2013年9月1日

デジタル製造革命: 辻野晃一郎コラム [2013年08月25日配信バックナンバー]

昨晩のNHK BS1のBiz+サンデーに出演しましたが、テーマは「デジタル製造革命」。 横浜で行われる第9回世界ファブラボ会議で来日したMITのThe Center for Bits and Atoms所長のNeil Gershenfeld氏をインタビューして昨今のデジタル・ファブリケーションの盛り上がりの本質を特集しました。彼は「Fab Lab」の概念と実際のネットワークを世界中に広めた立役者ですが、コンピューターが巨大で高額なメインフレームからパソコンへとダウンサイズした歴史になぞらえ、いずれ工作機械も工場から個人向けのパーソナルなものへと変遷していくことを予測して、その現場検証の為にFab Labの設立を始めました。その結果、今や世界50か国以上に200カ所以上のFab Labが存在するに至り、草の根から製造革命が始まっています。

Fab Labの広がりに呼応するように、米国ではオバマ大統領が先頭に立って製造イノベーションを国家戦略として推進していることは周知の通りですが、このトレンドはモノづくり大国である日本にとっても大きなチャンスといえます。そもそも、モノ造りとは個人のアイデアから始まるものであり、個人が作りたいものを作り、周囲にそれを欲しがる人がいれば、少しずつ作り増して行くようなスタイルが、やがて規模の追求や経済合理性に基づき、大資本の大きな工場で大量生産する、という流れに進化していきました。私がいたソニーなどももともと小さな町工場からスタートして「井深さんの夢を実現するための職人集団」とよく盛田さんが言っていました。

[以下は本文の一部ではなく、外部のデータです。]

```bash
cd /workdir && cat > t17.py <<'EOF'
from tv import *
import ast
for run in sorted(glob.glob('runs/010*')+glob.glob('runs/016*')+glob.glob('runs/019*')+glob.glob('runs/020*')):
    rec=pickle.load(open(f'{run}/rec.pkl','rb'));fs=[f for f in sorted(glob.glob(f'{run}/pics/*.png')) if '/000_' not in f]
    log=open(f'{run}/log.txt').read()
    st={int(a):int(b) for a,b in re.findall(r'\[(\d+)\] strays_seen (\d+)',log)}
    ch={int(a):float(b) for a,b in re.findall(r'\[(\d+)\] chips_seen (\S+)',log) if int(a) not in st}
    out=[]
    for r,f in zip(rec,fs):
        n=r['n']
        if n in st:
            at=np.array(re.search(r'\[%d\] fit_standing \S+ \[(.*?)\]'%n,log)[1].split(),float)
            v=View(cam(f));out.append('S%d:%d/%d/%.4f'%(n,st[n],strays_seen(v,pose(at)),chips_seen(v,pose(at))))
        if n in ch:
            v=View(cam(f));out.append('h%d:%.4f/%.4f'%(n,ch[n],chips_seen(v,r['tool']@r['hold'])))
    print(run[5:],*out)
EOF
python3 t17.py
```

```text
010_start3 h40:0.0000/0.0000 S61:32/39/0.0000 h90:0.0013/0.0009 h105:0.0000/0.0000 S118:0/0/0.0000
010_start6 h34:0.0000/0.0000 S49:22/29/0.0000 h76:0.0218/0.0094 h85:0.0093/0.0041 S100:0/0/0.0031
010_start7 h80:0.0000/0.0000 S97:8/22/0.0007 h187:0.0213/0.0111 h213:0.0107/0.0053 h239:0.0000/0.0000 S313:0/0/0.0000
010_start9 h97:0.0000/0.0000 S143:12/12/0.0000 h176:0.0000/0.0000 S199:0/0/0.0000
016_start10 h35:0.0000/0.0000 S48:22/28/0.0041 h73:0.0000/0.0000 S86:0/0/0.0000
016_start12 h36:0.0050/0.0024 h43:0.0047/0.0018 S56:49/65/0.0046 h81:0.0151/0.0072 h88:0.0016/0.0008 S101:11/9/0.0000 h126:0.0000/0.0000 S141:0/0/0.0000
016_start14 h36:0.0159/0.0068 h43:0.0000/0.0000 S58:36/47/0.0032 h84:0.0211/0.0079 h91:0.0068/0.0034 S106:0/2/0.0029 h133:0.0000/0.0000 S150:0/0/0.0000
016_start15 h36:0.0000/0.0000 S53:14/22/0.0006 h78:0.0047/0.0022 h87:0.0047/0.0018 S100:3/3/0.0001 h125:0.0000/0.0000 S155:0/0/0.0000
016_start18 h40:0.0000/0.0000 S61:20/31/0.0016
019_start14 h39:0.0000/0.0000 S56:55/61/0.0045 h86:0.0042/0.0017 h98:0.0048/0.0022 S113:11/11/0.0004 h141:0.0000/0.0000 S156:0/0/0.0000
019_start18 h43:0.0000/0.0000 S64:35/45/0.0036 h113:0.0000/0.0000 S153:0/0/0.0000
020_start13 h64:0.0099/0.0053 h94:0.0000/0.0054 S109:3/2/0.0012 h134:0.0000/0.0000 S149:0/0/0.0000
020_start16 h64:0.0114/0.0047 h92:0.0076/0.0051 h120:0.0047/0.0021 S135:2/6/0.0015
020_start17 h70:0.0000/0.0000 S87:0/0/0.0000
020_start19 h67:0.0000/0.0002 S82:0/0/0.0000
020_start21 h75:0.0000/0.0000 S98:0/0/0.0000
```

やがて力を付けた日本の製造業は性能においても品質においても世界一の工業製品を生み出し続けるようになり、まさにmade in Japanの輝ける繁栄の時代を築きあげました。しかしながら、20世紀に日本が築き上げた垂直統合型の製造業のスタイルは、その後のデジタル化やパーソナル化の流れとインターネットによって過去のものとなり、競争力を失いました。逆に、アメリカではITリテラシーの高い人達が製造業のスタイルも大きく変えつつあり、新しいトレンドを次々と生み出しています。

デジタル・ファブリケーションの本質は、すべてのモノをデジタル・データで表現することにあります。データで表現されたものは、物理的な在庫を持つ必要もなく、また輸送の手間もなく、究極的にはニーズのある瞬間にニーズのある場所にデータを転送してそこで復元する、という製造オンデマンドを実現します。よく、SF映画などで、モノの瞬間移動や、リプリケーター(復元機)等が登場しますが、これらも将来決してありえない、という話ではないと思います。自分が若かった時から考えると、インターネットが発達し、スマホが日常になっている光景はまさに当時のSFの世界でしたが、今や現実になっています。

弁証法で有名な哲学者のヘーゲルが、「進化の螺旋階段」ということをいっています。すなわち、横から見ると上に登っていくが、真上からみると同心円を描いている、という意味です。昔の万屋さんの時代から、スーパーマーケットの時代になり、その後万屋がコンビニに進化して復活した、というように、製造業も、個人や小規模な工房でのモノづくりが中心だった時代から、大資本での大量生産の時代になり、その後また工房がデジタル・ファブリケーションの一環として復活する、というような螺旋階段を上っているのだと思います。

弊社では、COUNTDOWNにより、クラウドファンディングという新しい仕組みを使ったモノ造り支援を積極推進して行こうとしております。また、ALEXCIOUSのような越境コマースサイトの環境も整えて、世界へ向けた販売支援も積極推進しています。これらを、螺旋階段を上昇していくための基本パーツとして育てて行きたいと考えております。